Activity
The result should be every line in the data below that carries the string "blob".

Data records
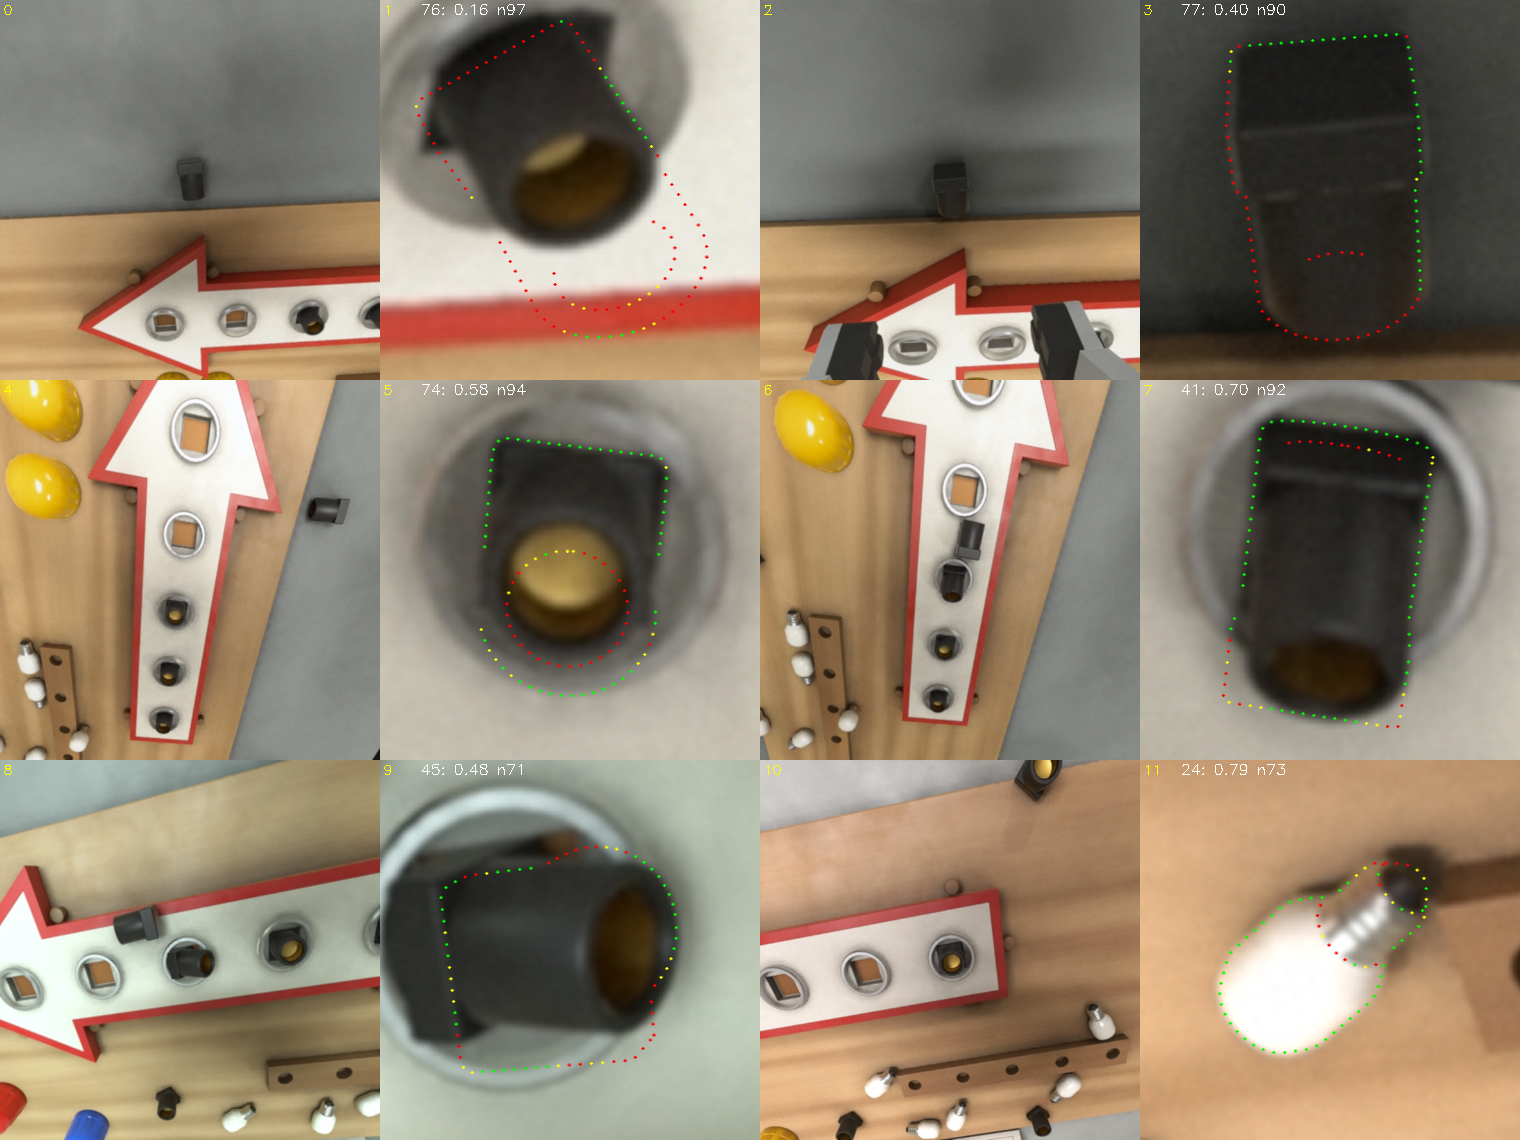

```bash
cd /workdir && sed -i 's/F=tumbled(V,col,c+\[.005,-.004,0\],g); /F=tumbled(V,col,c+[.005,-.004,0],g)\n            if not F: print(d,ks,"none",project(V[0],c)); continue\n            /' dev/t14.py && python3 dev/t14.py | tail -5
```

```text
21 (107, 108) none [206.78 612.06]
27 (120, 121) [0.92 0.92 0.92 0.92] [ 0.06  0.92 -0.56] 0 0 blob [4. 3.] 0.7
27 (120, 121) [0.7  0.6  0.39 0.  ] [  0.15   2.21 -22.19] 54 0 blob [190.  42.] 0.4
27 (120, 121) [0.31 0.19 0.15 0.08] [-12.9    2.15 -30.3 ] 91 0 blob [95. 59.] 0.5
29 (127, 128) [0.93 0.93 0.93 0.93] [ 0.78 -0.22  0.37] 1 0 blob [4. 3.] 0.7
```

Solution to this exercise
27 (120, 121) [0.92 0.92 0.92 0.92] [ 0.06  0.92 -0.56] 0 0 blob [4. 3.] 0.7
27 (120, 121) [0.7  0.6  0.39 0.  ] [  0.15   2.21 -22.19] 54 0 blob [190.  42.] 0.4
27 (120, 121) [0.31 0.19 0.15 0.08] [-12.9    2.15 -30.3 ] 91 0 blob [95. 59.] 0.5
29 (127, 128) [0.93 0.93 0.93 0.93] [ 0.78 -0.22  0.37] 1 0 blob [4. 3.] 0.7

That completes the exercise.